Companies continue to improve stewardship efforts to safeguard the effectiveness of antimicrobial medicines, including how they tackle the risk of overselling. Once again, several companies, including three generic medicine manufacturers, have newly developed or strengthened policies in this area. Aurobindo, Shionogi and Teva go furthest, either by not promoting their products or by fully decoupling bonuses from sales volumes. One company, Cipla, has marginally weakened its policy on sales incentives, although it still goes further than other companies. Progress is clearer in other areas of stewardship, such as in monitoring the spread of resistance.Â
Companies’ surveillance programmes cover a slightly broader range of pathogens on average than previously. Data-sharing has also increased, although there is still only one company, Pfizer, that makes its raw data public.
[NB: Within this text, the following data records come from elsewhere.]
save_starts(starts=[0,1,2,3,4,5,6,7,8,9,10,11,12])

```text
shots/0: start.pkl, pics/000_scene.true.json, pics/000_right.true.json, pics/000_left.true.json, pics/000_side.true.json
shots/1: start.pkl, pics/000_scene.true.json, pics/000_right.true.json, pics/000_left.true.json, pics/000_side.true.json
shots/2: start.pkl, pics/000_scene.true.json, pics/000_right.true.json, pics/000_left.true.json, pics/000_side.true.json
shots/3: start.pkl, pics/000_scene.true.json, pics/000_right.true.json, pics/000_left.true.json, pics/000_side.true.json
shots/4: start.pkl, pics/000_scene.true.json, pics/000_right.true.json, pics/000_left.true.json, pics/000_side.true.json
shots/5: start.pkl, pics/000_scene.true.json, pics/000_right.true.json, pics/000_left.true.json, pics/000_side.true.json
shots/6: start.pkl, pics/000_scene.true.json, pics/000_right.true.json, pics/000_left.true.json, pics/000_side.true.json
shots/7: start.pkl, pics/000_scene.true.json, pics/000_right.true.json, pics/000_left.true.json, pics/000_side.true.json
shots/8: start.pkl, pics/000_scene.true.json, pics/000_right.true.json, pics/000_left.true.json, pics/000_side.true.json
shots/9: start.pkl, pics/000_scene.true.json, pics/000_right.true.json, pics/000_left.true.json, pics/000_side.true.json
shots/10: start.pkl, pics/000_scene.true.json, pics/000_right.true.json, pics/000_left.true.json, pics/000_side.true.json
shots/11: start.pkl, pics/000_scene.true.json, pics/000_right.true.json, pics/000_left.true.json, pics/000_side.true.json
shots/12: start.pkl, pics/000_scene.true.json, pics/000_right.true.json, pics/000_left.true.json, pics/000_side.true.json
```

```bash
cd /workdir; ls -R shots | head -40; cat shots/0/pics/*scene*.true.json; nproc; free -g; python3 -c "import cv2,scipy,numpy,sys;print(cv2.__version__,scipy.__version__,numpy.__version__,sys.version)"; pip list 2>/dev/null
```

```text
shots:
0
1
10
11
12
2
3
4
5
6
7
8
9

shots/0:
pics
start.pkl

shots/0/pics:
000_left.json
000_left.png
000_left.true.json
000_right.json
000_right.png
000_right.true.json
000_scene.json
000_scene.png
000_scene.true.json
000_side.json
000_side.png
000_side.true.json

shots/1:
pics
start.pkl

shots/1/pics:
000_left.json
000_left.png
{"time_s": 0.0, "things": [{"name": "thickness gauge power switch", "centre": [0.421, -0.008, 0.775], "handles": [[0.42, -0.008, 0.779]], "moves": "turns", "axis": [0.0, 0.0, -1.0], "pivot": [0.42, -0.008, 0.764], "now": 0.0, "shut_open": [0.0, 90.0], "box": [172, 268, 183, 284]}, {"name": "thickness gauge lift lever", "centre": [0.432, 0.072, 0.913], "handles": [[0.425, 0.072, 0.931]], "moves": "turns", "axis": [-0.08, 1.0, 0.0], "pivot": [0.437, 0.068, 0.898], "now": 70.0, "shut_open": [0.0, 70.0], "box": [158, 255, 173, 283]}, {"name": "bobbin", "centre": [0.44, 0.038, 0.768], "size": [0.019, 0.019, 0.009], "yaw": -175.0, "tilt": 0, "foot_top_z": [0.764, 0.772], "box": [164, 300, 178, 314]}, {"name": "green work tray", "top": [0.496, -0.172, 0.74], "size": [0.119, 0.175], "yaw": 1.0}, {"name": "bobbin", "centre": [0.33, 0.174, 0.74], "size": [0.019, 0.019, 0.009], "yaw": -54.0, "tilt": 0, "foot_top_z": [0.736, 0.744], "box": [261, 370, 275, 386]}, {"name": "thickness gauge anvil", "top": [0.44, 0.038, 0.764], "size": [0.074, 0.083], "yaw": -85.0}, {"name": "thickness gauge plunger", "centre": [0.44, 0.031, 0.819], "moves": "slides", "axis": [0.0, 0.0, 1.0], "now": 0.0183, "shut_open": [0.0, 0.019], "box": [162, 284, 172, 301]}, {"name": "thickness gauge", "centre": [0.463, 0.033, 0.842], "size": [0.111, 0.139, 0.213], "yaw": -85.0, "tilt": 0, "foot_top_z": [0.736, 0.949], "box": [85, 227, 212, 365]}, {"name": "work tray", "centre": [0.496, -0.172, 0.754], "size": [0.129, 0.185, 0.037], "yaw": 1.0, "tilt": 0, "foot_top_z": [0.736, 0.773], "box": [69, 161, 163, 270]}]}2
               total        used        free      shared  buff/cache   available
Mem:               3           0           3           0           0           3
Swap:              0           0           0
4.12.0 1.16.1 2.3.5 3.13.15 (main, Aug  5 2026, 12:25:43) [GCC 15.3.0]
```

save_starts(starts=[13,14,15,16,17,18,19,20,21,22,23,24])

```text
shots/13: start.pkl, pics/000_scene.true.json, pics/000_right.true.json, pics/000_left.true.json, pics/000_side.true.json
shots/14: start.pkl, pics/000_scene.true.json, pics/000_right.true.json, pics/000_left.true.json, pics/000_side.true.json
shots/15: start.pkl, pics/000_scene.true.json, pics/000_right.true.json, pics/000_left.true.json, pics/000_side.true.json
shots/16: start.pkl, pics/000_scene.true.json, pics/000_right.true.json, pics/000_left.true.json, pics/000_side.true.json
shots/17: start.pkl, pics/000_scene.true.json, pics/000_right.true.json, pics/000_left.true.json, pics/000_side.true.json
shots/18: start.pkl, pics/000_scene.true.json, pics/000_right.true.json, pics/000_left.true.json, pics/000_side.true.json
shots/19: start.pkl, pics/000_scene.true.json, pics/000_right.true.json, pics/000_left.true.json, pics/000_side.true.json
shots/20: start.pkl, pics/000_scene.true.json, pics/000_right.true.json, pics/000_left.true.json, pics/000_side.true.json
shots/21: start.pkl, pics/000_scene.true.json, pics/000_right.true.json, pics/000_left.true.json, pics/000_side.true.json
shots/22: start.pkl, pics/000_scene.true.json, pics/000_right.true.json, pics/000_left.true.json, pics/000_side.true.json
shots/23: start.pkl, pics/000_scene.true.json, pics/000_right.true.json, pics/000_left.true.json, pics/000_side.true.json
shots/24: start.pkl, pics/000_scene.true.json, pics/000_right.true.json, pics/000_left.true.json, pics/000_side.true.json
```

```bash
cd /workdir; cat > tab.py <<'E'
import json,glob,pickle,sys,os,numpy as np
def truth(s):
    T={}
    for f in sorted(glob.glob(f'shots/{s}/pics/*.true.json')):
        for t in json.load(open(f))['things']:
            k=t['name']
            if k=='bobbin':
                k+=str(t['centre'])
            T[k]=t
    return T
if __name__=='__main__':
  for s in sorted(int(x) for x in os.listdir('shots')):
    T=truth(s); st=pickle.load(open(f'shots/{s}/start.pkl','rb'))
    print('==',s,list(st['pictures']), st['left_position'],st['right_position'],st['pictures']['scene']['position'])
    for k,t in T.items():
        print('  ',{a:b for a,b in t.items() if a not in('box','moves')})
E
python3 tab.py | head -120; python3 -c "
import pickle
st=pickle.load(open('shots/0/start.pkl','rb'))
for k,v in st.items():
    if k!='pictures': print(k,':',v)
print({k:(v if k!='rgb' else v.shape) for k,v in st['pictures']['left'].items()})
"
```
This is despite long-standing commitments from others to take the same step. Actions to mitigate conflicts of interest in educational programmes for healthcare professionals have become standard. This is a big change since 2018, when lines between marketing and educational activities appeared blurred.
*Lists of pathogens identified as R&D priorities due to the threat from AMR have been published by WHO and the US Centers for Disease Control and Prevention (CDC). Both lists use multiple categories to designate risk levels. The highest levels are ‘critical’ (WHO) and ‘urgent’ (CDC).
** R&D projects active between 22 June 2019 and 30 April 2021, from the eight large research-based pharmaceutical companies in scope. By volume and value of sales, these are the largest players in the global antibiotics market that are active in innovative R&D today.